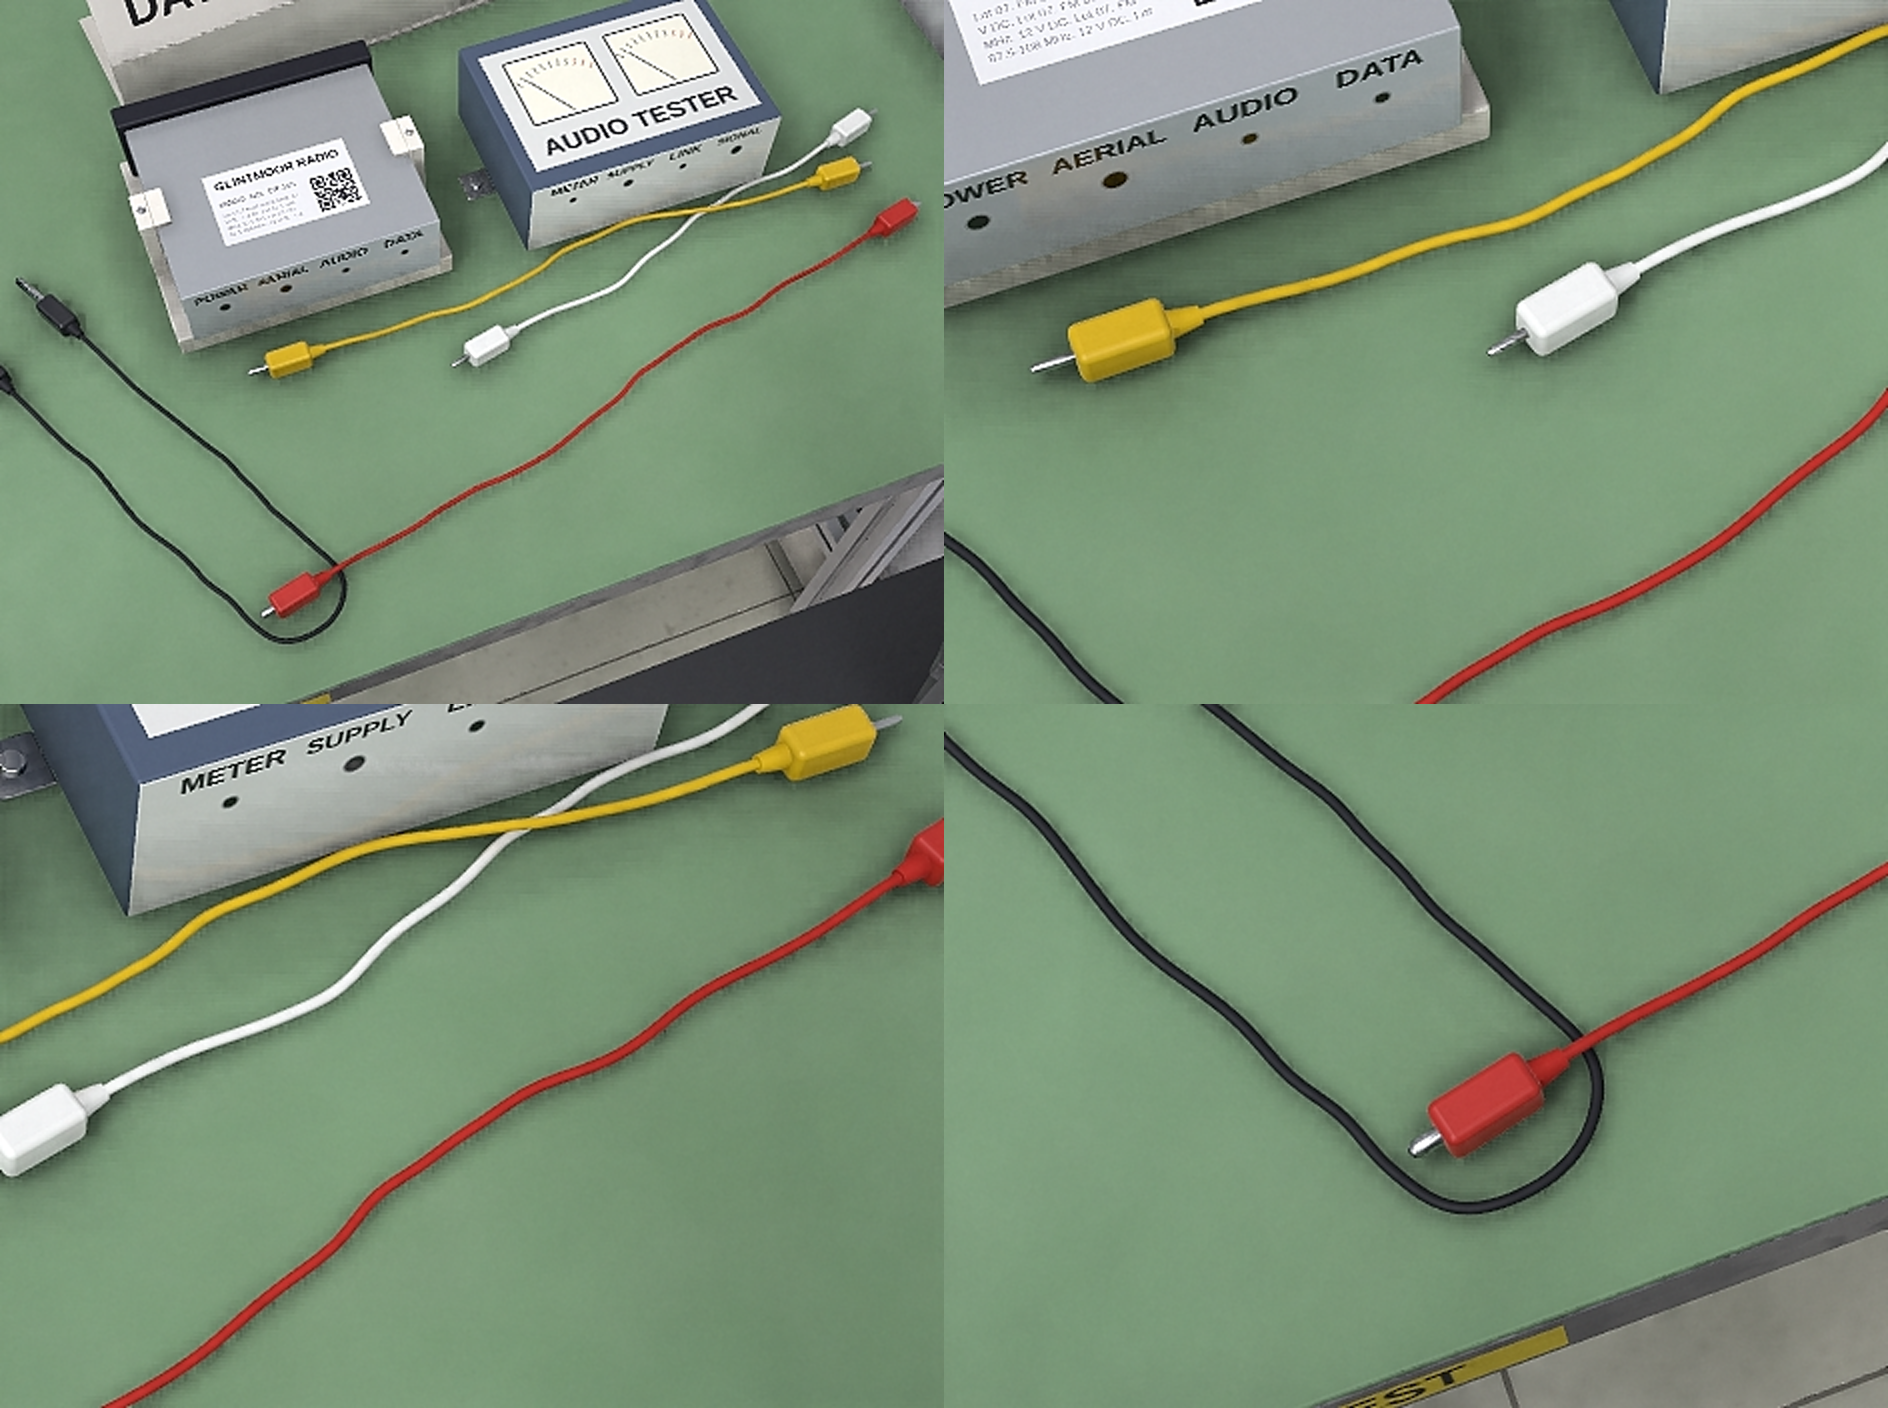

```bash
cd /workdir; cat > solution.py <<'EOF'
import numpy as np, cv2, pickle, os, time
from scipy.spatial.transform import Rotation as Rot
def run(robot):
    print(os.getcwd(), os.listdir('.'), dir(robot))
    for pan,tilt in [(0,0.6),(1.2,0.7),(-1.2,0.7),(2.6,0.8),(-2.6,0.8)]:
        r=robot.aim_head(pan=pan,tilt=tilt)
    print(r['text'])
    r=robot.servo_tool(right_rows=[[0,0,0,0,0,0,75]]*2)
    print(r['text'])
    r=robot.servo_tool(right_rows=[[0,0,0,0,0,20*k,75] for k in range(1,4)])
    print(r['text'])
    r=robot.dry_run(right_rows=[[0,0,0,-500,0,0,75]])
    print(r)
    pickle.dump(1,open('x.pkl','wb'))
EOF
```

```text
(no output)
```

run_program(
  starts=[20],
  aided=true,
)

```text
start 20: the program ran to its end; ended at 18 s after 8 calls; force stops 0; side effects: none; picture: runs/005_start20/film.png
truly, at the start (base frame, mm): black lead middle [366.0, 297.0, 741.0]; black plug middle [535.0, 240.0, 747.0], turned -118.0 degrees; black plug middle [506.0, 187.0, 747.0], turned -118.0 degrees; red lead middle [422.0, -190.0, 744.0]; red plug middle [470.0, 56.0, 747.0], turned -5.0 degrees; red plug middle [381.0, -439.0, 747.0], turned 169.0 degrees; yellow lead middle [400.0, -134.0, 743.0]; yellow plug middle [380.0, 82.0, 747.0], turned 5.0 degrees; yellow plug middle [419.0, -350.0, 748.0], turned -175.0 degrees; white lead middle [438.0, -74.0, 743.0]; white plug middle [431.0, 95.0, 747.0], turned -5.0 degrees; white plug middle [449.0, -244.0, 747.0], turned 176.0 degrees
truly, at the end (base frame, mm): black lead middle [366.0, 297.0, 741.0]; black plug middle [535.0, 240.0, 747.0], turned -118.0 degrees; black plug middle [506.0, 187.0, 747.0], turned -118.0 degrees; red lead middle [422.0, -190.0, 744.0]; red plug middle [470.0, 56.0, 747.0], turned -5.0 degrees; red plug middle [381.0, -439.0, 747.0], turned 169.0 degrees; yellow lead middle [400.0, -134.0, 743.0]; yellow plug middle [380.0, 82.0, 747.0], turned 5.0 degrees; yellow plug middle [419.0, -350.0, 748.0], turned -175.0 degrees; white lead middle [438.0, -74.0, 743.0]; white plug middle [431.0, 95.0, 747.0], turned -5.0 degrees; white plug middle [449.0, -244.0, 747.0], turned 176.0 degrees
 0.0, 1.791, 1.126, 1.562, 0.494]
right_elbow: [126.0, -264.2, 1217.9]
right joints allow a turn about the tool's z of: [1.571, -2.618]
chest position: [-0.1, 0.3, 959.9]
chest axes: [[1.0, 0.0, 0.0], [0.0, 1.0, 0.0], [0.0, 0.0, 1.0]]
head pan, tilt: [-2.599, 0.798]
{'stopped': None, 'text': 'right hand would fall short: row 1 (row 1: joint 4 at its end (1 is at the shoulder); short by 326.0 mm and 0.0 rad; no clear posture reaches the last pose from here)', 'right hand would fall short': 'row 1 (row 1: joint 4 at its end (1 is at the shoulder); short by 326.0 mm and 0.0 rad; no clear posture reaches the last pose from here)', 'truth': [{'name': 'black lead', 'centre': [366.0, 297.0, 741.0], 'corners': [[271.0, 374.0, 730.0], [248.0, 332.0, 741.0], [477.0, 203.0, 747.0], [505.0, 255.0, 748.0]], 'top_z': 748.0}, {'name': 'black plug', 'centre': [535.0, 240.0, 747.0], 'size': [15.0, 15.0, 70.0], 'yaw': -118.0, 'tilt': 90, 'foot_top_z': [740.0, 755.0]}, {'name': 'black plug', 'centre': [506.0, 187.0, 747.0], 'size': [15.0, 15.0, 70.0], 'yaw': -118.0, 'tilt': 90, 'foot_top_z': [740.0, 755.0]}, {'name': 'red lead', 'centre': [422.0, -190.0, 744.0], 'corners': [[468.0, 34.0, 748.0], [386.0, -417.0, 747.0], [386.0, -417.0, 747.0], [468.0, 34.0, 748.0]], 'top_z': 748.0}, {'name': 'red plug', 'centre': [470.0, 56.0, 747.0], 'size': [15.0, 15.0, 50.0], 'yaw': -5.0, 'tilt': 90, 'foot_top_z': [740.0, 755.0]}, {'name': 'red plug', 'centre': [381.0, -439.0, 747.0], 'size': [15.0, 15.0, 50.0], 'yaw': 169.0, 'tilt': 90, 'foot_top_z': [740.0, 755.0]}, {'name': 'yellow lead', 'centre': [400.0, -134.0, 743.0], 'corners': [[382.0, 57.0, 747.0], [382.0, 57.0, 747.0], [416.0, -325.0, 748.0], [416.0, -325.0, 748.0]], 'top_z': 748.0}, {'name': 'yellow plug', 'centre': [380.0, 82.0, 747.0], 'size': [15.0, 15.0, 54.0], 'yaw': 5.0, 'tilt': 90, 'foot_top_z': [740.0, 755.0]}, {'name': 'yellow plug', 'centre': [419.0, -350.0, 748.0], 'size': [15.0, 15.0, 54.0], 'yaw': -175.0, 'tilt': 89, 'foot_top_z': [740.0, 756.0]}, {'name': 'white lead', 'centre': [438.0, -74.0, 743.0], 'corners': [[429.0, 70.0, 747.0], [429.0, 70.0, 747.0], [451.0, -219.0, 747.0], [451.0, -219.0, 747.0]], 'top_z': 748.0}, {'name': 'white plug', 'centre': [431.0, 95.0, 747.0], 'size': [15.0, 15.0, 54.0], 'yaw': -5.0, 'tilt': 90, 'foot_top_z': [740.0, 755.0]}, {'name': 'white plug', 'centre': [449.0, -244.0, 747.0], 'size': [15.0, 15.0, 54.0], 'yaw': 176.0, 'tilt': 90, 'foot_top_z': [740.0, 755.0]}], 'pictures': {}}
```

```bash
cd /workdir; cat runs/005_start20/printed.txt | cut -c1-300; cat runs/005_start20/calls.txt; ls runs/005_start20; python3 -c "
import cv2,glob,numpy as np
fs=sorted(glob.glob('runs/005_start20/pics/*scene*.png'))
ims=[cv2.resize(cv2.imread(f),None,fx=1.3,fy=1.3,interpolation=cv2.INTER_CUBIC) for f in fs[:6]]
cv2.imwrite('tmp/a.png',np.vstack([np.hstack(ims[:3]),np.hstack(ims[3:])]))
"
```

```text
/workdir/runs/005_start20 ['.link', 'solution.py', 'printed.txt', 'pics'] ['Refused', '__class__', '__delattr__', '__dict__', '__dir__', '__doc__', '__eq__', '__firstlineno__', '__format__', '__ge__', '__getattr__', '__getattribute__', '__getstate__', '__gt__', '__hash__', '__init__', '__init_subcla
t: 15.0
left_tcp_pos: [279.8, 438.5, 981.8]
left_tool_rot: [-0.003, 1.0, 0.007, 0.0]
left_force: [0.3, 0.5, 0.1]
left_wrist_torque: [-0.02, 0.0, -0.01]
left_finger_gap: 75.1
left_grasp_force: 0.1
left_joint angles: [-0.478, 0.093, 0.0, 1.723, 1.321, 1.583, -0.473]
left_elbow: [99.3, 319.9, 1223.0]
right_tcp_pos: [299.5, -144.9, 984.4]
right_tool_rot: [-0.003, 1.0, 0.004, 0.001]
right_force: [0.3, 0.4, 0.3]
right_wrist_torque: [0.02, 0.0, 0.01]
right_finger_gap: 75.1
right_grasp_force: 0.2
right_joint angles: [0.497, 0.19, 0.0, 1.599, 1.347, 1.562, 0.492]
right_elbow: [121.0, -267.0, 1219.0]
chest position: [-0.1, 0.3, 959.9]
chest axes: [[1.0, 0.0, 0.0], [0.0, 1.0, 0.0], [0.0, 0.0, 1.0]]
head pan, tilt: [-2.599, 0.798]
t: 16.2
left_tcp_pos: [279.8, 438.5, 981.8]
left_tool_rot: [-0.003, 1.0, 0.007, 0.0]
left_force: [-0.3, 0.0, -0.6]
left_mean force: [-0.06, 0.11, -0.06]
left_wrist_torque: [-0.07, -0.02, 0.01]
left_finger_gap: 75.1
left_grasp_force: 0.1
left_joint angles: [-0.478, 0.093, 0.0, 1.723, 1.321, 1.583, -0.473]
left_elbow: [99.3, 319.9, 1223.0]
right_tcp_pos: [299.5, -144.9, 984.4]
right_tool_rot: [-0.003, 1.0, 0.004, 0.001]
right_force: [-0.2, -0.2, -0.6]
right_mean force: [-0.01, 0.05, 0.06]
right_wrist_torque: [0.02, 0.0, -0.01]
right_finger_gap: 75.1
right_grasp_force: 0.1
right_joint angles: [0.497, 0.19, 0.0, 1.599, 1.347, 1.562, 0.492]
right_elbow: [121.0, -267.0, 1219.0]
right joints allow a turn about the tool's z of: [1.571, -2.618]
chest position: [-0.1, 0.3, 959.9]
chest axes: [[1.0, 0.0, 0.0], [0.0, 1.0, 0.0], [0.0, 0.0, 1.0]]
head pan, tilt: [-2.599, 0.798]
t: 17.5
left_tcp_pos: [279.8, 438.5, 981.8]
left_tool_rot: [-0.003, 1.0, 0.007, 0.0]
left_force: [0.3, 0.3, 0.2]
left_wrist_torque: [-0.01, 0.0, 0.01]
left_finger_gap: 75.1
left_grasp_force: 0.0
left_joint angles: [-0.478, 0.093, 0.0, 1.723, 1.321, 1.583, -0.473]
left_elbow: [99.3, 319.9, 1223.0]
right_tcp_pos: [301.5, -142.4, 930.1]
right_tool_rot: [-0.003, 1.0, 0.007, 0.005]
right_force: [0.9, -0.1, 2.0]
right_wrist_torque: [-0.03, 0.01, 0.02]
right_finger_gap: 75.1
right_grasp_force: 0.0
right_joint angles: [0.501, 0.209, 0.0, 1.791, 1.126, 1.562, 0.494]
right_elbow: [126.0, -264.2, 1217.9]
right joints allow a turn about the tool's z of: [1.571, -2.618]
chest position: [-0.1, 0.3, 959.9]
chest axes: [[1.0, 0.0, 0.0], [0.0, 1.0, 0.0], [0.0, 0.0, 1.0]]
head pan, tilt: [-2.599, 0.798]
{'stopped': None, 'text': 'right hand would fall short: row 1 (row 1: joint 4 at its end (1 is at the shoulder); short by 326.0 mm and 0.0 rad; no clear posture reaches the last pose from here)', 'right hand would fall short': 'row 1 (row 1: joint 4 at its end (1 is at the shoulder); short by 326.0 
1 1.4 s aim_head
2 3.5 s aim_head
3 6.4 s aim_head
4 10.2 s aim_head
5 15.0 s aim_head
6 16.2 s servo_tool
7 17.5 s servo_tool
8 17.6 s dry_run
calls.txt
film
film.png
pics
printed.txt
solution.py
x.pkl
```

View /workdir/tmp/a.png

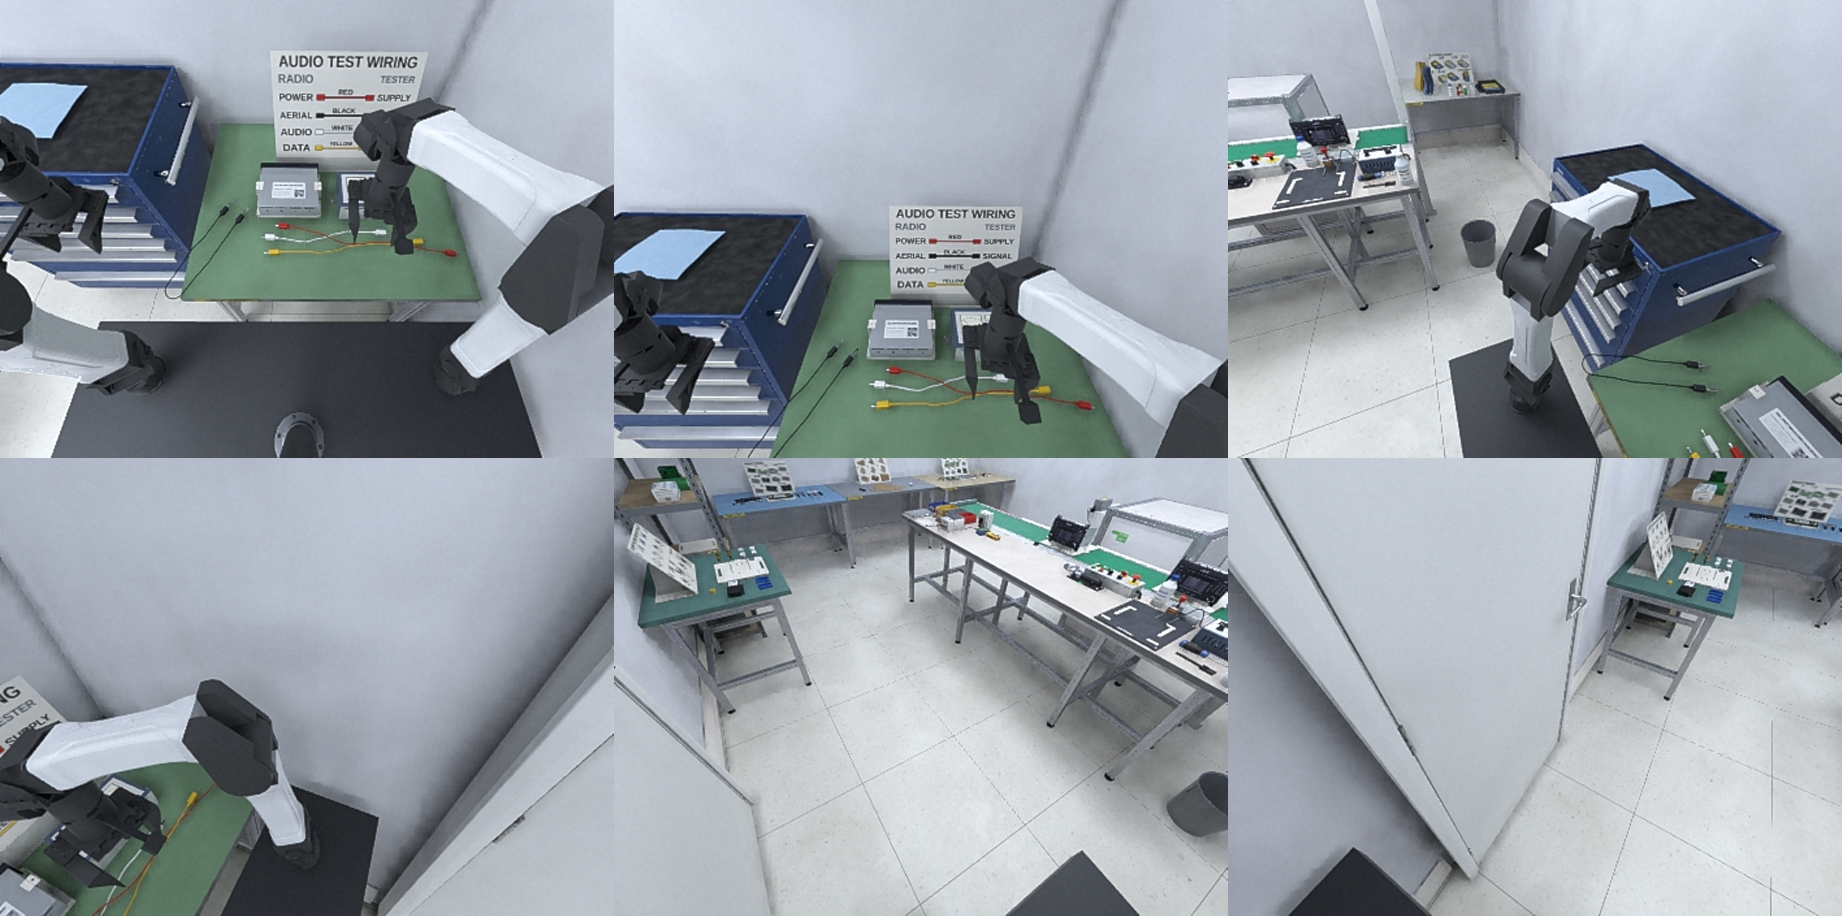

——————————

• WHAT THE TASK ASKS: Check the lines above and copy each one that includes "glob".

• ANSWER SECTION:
import cv2,glob,numpy as np
fs=sorted(glob.glob('runs/005_start20/pics/*scene*.png'))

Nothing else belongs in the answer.